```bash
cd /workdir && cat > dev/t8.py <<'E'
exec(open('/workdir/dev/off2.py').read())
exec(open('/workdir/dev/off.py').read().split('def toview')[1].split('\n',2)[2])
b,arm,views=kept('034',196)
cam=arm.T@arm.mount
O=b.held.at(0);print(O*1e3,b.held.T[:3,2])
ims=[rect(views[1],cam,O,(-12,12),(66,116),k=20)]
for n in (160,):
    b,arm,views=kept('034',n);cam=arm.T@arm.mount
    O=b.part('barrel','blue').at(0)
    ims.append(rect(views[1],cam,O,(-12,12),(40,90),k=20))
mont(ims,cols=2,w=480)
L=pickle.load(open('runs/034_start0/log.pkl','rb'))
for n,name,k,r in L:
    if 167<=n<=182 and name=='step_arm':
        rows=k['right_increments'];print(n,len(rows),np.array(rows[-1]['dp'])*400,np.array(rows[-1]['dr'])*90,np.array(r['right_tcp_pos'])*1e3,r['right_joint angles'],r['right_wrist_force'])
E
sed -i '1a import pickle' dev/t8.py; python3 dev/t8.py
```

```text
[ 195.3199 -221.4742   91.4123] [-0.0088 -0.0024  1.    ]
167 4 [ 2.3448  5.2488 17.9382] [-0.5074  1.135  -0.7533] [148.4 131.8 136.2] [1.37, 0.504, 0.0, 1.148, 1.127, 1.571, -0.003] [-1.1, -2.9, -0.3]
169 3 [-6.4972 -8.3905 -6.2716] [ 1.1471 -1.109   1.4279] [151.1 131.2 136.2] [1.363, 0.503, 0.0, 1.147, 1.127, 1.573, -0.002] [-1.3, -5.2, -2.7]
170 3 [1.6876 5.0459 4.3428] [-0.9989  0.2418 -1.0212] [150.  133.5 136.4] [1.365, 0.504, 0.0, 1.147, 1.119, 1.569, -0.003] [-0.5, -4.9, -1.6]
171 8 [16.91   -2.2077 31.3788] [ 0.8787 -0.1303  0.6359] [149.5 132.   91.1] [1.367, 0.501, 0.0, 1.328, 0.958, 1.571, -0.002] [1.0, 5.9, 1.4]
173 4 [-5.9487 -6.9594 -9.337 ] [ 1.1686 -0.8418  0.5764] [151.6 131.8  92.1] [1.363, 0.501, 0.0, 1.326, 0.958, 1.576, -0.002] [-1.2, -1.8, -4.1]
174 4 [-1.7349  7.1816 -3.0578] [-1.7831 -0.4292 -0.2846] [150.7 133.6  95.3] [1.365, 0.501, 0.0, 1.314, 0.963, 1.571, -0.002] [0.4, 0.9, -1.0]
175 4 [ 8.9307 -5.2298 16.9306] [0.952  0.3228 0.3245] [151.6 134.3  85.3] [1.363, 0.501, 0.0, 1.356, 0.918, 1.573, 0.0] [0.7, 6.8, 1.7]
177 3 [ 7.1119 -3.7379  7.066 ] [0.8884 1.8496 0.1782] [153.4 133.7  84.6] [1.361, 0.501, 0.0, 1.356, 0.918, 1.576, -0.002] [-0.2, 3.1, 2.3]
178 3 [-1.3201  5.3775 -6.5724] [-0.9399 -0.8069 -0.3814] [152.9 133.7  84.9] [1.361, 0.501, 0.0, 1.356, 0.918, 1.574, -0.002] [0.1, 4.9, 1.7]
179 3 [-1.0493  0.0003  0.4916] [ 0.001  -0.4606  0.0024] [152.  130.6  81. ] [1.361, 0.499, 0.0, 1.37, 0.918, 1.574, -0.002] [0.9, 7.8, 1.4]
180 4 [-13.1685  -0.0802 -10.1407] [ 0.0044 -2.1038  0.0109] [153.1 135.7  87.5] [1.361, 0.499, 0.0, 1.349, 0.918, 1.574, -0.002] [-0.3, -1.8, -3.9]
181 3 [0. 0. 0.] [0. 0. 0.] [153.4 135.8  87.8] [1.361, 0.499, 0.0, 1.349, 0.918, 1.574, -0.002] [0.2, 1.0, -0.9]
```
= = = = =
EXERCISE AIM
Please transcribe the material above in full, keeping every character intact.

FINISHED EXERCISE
```bash
cd /workdir && cat > dev/t8.py <<'E'
exec(open('/workdir/dev/off2.py').read())
exec(open('/workdir/dev/off.py').read().split('def toview')[1].split('\n',2)[2])
b,arm,views=kept('034',196)
cam=arm.T@arm.mount
O=b.held.at(0);print(O*1e3,b.held.T[:3,2])
ims=[rect(views[1],cam,O,(-12,12),(66,116),k=20)]
for n in (160,):
    b,arm,views=kept('034',n);cam=arm.T@arm.mount
    O=b.part('barrel','blue').at(0)
    ims.append(rect(views[1],cam,O,(-12,12),(40,90),k=20))
mont(ims,cols=2,w=480)
L=pickle.load(open('runs/034_start0/log.pkl','rb'))
for n,name,k,r in L:
    if 167<=n<=182 and name=='step_arm':
        rows=k['right_increments'];print(n,len(rows),np.array(rows[-1]['dp'])*400,np.array(rows[-1]['dr'])*90,np.array(r['right_tcp_pos'])*1e3,r['right_joint angles'],r['right_wrist_force'])
E
sed -i '1a import pickle' dev/t8.py; python3 dev/t8.py
```

```text
[ 195.3199 -221.4742   91.4123] [-0.0088 -0.0024  1.    ]
167 4 [ 2.3448  5.2488 17.9382] [-0.5074  1.135  -0.7533] [148.4 131.8 136.2] [1.37, 0.504, 0.0, 1.148, 1.127, 1.571, -0.003] [-1.1, -2.9, -0.3]
169 3 [-6.4972 -8.3905 -6.2716] [ 1.1471 -1.109   1.4279] [151.1 131.2 136.2] [1.363, 0.503, 0.0, 1.147, 1.127, 1.573, -0.002] [-1.3, -5.2, -2.7]
170 3 [1.6876 5.0459 4.3428] [-0.9989  0.2418 -1.0212] [150.  133.5 136.4] [1.365, 0.504, 0.0, 1.147, 1.119, 1.569, -0.003] [-0.5, -4.9, -1.6]
171 8 [16.91   -2.2077 31.3788] [ 0.8787 -0.1303  0.6359] [149.5 132.   91.1] [1.367, 0.501, 0.0, 1.328, 0.958, 1.571, -0.002] [1.0, 5.9, 1.4]
173 4 [-5.9487 -6.9594 -9.337 ] [ 1.1686 -0.8418  0.5764] [151.6 131.8  92.1] [1.363, 0.501, 0.0, 1.326, 0.958, 1.576, -0.002] [-1.2, -1.8, -4.1]
174 4 [-1.7349  7.1816 -3.0578] [-1.7831 -0.4292 -0.2846] [150.7 133.6  95.3] [1.365, 0.501, 0.0, 1.314, 0.963, 1.571, -0.002] [0.4, 0.9, -1.0]
175 4 [ 8.9307 -5.2298 16.9306] [0.952  0.3228 0.3245] [151.6 134.3  85.3] [1.363, 0.501, 0.0, 1.356, 0.918, 1.573, 0.0] [0.7, 6.8, 1.7]
177 3 [ 7.1119 -3.7379  7.066 ] [0.8884 1.8496 0.1782] [153.4 133.7  84.6] [1.361, 0.501, 0.0, 1.356, 0.918, 1.576, -0.002] [-0.2, 3.1, 2.3]
178 3 [-1.3201  5.3775 -6.5724] [-0.9399 -0.8069 -0.3814] [152.9 133.7  84.9] [1.361, 0.501, 0.0, 1.356, 0.918, 1.574, -0.002] [0.1, 4.9, 1.7]
179 3 [-1.0493  0.0003  0.4916] [ 0.001  -0.4606  0.0024] [152.  130.6  81. ] [1.361, 0.499, 0.0, 1.37, 0.918, 1.574, -0.002] [0.9, 7.8, 1.4]
180 4 [-13.1685  -0.0802 -10.1407] [ 0.0044 -2.1038  0.0109] [153.1 135.7  87.5] [1.361, 0.499, 0.0, 1.349, 0.918, 1.574, -0.002] [-0.3, -1.8, -3.9]
181 3 [0. 0. 0.] [0. 0. 0.] [153.4 135.8  87.8] [1.361, 0.499, 0.0, 1.349, 0.918, 1.574, -0.002] [0.2, 1.0, -0.9]
```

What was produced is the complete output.